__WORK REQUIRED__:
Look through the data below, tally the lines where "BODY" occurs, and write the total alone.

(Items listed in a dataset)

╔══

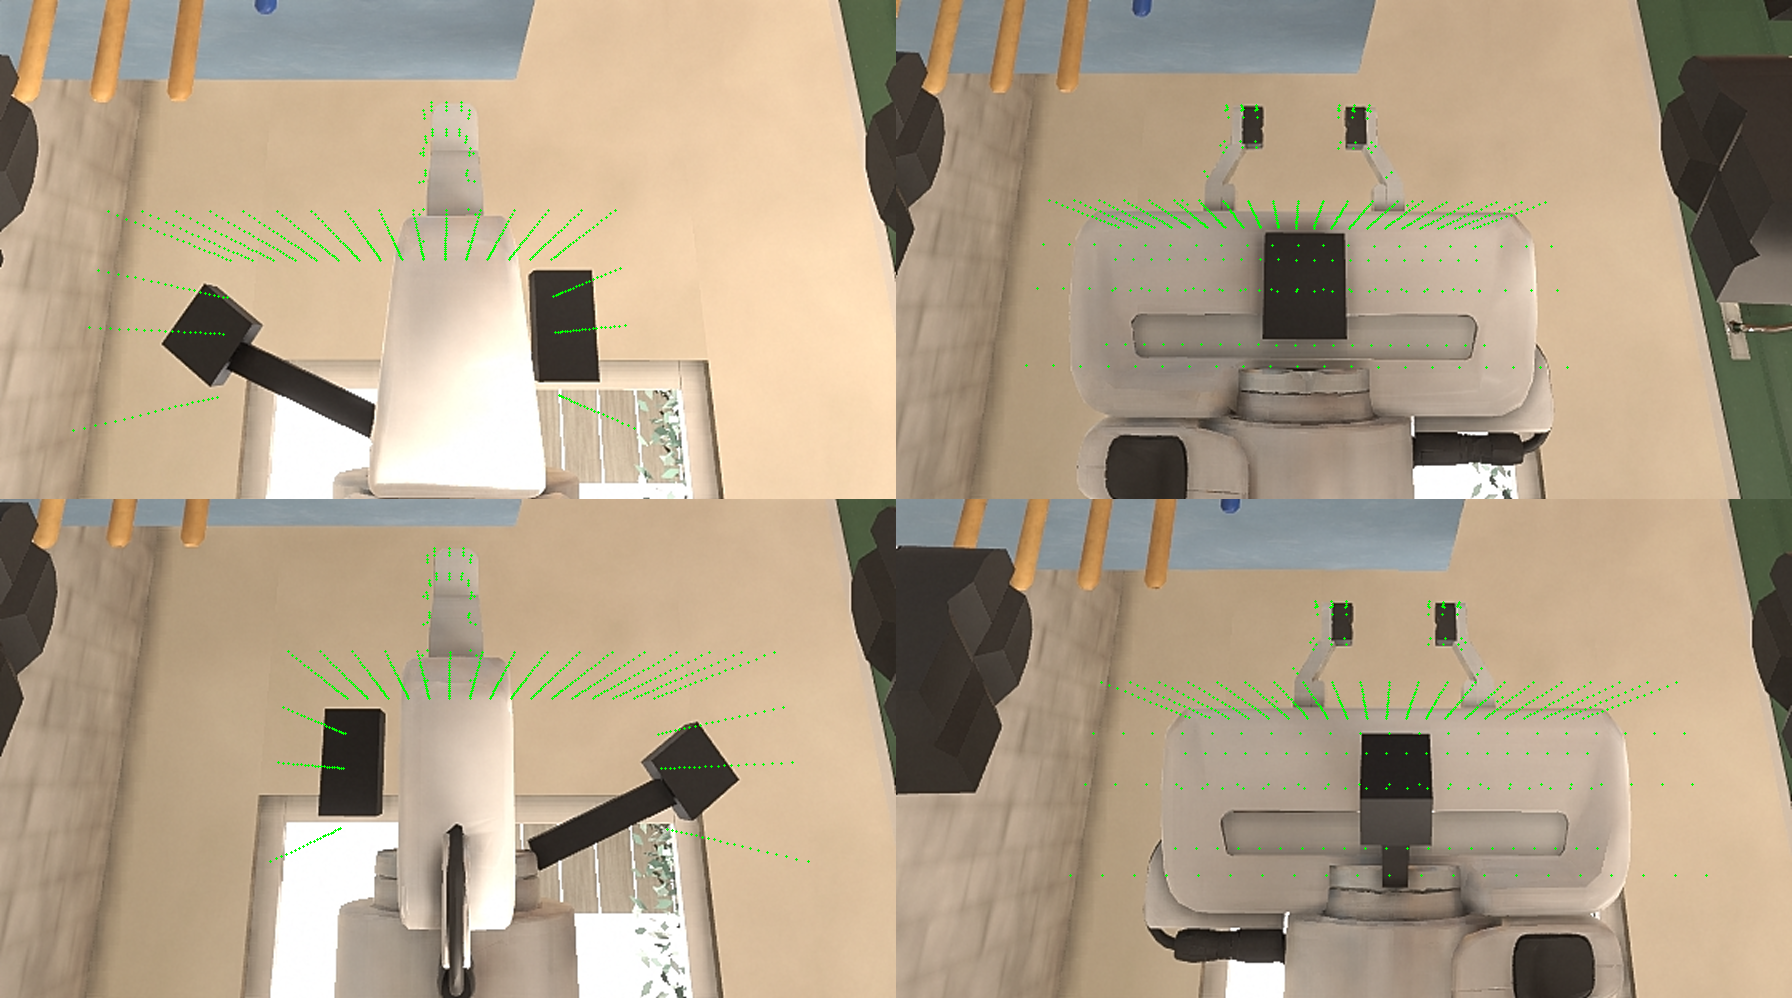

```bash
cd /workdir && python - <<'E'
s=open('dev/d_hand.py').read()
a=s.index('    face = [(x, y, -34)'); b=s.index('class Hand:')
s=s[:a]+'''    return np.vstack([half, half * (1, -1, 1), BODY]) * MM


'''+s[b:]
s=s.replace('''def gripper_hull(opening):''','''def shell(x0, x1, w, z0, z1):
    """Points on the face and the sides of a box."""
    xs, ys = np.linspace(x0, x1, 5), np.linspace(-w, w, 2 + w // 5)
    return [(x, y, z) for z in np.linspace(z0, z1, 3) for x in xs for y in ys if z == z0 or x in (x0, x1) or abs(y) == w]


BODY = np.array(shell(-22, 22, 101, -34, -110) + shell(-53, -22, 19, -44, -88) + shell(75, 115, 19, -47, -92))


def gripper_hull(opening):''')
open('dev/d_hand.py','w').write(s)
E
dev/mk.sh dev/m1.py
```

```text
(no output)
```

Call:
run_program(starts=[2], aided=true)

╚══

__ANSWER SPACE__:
2